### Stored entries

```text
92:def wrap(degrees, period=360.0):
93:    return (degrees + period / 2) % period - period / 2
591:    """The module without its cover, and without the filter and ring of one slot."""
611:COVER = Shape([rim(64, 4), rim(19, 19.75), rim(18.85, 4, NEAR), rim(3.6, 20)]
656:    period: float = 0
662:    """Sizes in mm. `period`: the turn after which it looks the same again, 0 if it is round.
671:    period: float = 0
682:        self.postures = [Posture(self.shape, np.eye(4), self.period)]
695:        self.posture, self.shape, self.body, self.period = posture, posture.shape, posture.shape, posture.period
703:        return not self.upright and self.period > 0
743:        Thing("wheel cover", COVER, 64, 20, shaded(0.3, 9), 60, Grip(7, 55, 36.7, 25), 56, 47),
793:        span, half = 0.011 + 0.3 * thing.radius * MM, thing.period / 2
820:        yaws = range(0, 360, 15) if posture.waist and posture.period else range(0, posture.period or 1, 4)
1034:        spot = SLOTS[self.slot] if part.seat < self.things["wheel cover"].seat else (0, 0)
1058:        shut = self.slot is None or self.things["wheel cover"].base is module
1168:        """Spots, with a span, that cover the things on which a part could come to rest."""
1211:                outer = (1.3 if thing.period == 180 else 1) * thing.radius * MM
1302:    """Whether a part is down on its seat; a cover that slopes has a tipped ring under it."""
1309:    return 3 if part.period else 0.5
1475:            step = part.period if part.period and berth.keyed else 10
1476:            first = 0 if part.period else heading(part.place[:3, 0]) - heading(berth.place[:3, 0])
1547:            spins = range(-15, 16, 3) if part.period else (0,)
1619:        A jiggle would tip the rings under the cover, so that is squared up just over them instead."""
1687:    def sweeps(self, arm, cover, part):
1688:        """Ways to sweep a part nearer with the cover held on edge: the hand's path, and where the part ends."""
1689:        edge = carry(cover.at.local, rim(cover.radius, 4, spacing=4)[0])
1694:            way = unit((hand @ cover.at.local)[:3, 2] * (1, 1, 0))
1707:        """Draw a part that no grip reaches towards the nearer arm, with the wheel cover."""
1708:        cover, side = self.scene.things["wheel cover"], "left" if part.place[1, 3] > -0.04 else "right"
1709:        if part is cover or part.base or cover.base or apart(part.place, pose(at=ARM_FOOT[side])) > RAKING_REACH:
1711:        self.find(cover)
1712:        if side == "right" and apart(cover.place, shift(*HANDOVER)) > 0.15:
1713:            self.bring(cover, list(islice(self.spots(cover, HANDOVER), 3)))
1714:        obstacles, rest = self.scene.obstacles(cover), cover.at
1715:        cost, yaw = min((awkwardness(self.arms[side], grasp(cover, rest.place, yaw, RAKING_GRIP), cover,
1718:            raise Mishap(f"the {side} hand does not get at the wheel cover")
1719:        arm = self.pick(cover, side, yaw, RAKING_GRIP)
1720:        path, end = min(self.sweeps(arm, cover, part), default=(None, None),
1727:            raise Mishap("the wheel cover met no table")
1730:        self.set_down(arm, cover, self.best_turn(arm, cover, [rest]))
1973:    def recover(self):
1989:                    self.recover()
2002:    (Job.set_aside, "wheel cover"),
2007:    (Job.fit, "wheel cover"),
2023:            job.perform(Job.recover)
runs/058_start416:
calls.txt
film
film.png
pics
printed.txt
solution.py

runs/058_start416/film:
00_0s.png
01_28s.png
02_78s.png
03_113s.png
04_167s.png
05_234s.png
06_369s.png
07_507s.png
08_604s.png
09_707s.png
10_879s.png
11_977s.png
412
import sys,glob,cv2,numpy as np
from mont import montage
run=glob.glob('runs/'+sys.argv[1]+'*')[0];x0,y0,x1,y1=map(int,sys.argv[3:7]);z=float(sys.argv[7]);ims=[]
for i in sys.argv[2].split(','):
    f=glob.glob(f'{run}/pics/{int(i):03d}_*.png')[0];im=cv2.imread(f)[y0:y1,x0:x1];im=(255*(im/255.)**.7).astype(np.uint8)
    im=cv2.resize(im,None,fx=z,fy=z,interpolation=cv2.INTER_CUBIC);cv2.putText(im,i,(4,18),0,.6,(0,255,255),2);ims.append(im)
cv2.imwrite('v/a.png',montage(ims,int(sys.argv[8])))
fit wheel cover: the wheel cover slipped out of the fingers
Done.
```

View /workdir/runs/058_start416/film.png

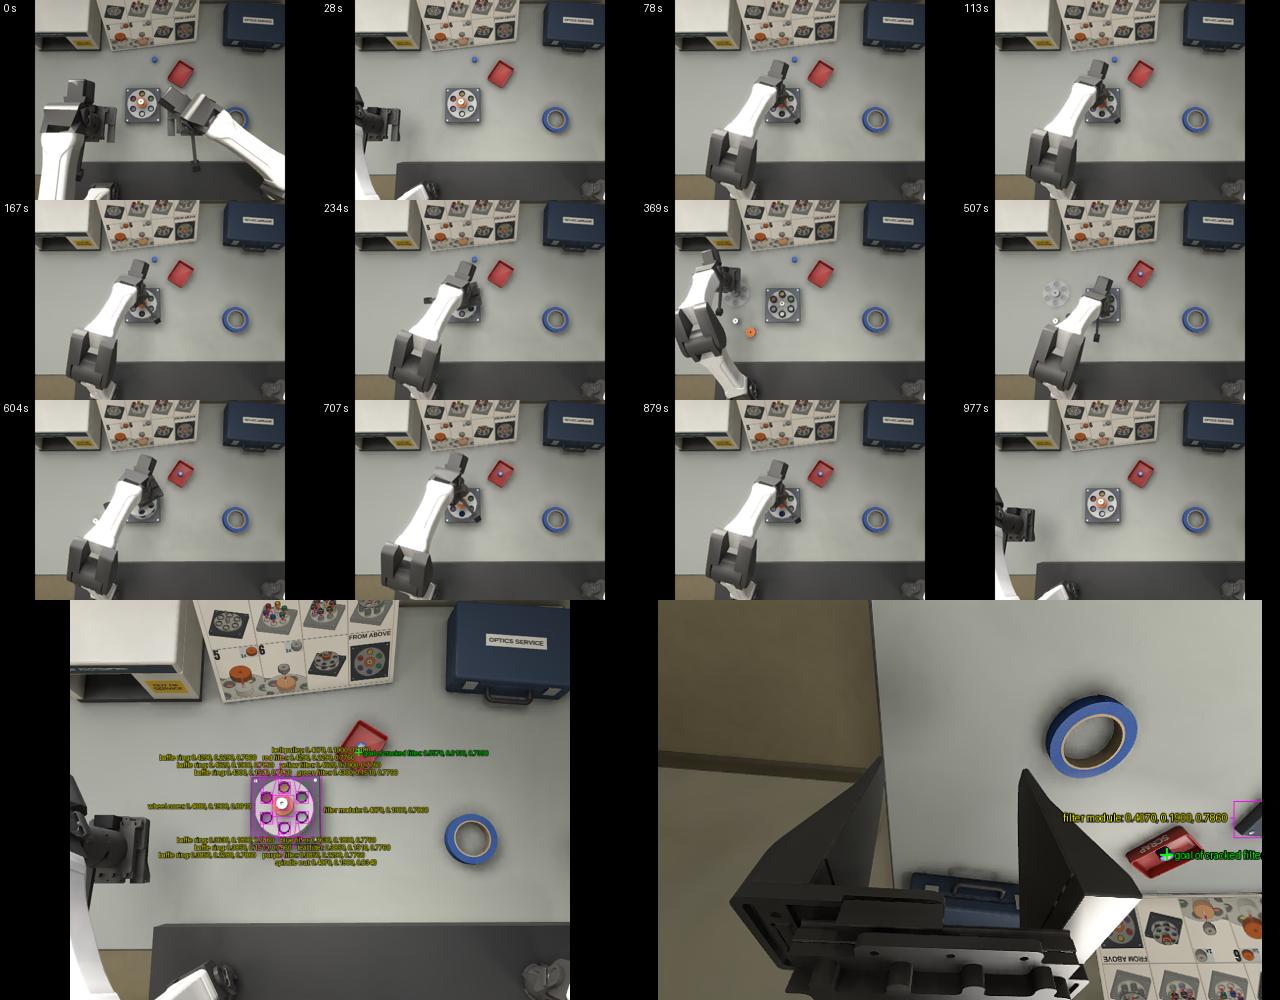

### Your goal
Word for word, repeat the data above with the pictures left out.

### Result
```text
92:def wrap(degrees, period=360.0):
93:    return (degrees + period / 2) % period - period / 2
591:    """The module without its cover, and without the filter and ring of one slot."""
611:COVER = Shape([rim(64, 4), rim(19, 19.75), rim(18.85, 4, NEAR), rim(3.6, 20)]
656:    period: float = 0
662:    """Sizes in mm. `period`: the turn after which it looks the same again, 0 if it is round.
671:    period: float = 0
682:        self.postures = [Posture(self.shape, np.eye(4), self.period)]
695:        self.posture, self.shape, self.body, self.period = posture, posture.shape, posture.shape, posture.period
703:        return not self.upright and self.period > 0
743:        Thing("wheel cover", COVER, 64, 20, shaded(0.3, 9), 60, Grip(7, 55, 36.7, 25), 56, 47),
793:        span, half = 0.011 + 0.3 * thing.radius * MM, thing.period / 2
820:        yaws = range(0, 360, 15) if posture.waist and posture.period else range(0, posture.period or 1, 4)
1034:        spot = SLOTS[self.slot] if part.seat < self.things["wheel cover"].seat else (0, 0)
1058:        shut = self.slot is None or self.things["wheel cover"].base is module
1168:        """Spots, with a span, that cover the things on which a part could come to rest."""
1211:                outer = (1.3 if thing.period == 180 else 1) * thing.radius * MM
1302:    """Whether a part is down on its seat; a cover that slopes has a tipped ring under it."""
1309:    return 3 if part.period else 0.5
1475:            step = part.period if part.period and berth.keyed else 10
1476:            first = 0 if part.period else heading(part.place[:3, 0]) - heading(berth.place[:3, 0])
1547:            spins = range(-15, 16, 3) if part.period else (0,)
1619:        A jiggle would tip the rings under the cover, so that is squared up just over them instead."""
1687:    def sweeps(self, arm, cover, part):
1688:        """Ways to sweep a part nearer with the cover held on edge: the hand's path, and where the part ends."""
1689:        edge = carry(cover.at.local, rim(cover.radius, 4, spacing=4)[0])
1694:            way = unit((hand @ cover.at.local)[:3, 2] * (1, 1, 0))
1707:        """Draw a part that no grip reaches towards the nearer arm, with the wheel cover."""
1708:        cover, side = self.scene.things["wheel cover"], "left" if part.place[1, 3] > -0.04 else "right"
1709:        if part is cover or part.base or cover.base or apart(part.place, pose(at=ARM_FOOT[side])) > RAKING_REACH:
1711:        self.find(cover)
1712:        if side == "right" and apart(cover.place, shift(*HANDOVER)) > 0.15:
1713:            self.bring(cover, list(islice(self.spots(cover, HANDOVER), 3)))
1714:        obstacles, rest = self.scene.obstacles(cover), cover.at
1715:        cost, yaw = min((awkwardness(self.arms[side], grasp(cover, rest.place, yaw, RAKING_GRIP), cover,
1718:            raise Mishap(f"the {side} hand does not get at the wheel cover")
1719:        arm = self.pick(cover, side, yaw, RAKING_GRIP)
1720:        path, end = min(self.sweeps(arm, cover, part), default=(None, None),
1727:            raise Mishap("the wheel cover met no table")
1730:        self.set_down(arm, cover, self.best_turn(arm, cover, [rest]))
1973:    def recover(self):
1989:                    self.recover()
2002:    (Job.set_aside, "wheel cover"),
2007:    (Job.fit, "wheel cover"),
2023:            job.perform(Job.recover)
runs/058_start416:
calls.txt
film
film.png
pics
printed.txt
solution.py

runs/058_start416/film:
00_0s.png
01_28s.png
02_78s.png
03_113s.png
04_167s.png
05_234s.png
06_369s.png
07_507s.png
08_604s.png
09_707s.png
10_879s.png
11_977s.png
412
import sys,glob,cv2,numpy as np
from mont import montage
run=glob.glob('runs/'+sys.argv[1]+'*')[0];x0,y0,x1,y1=map(int,sys.argv[3:7]);z=float(sys.argv[7]);ims=[]
for i in sys.argv[2].split(','):
    f=glob.glob(f'{run}/pics/{int(i):03d}_*.png')[0];im=cv2.imread(f)[y0:y1,x0:x1];im=(255*(im/255.)**.7).astype(np.uint8)
    im=cv2.resize(im,None,fx=z,fy=z,interpolation=cv2.INTER_CUBIC);cv2.putText(im,i,(4,18),0,.6,(0,255,255),2);ims.append(im)
cv2.imwrite('v/a.png',montage(ims,int(sys.argv[8])))
fit wheel cover: the wheel cover slipped out of the fingers
Done.
```

View /workdir/runs/058_start416/film.png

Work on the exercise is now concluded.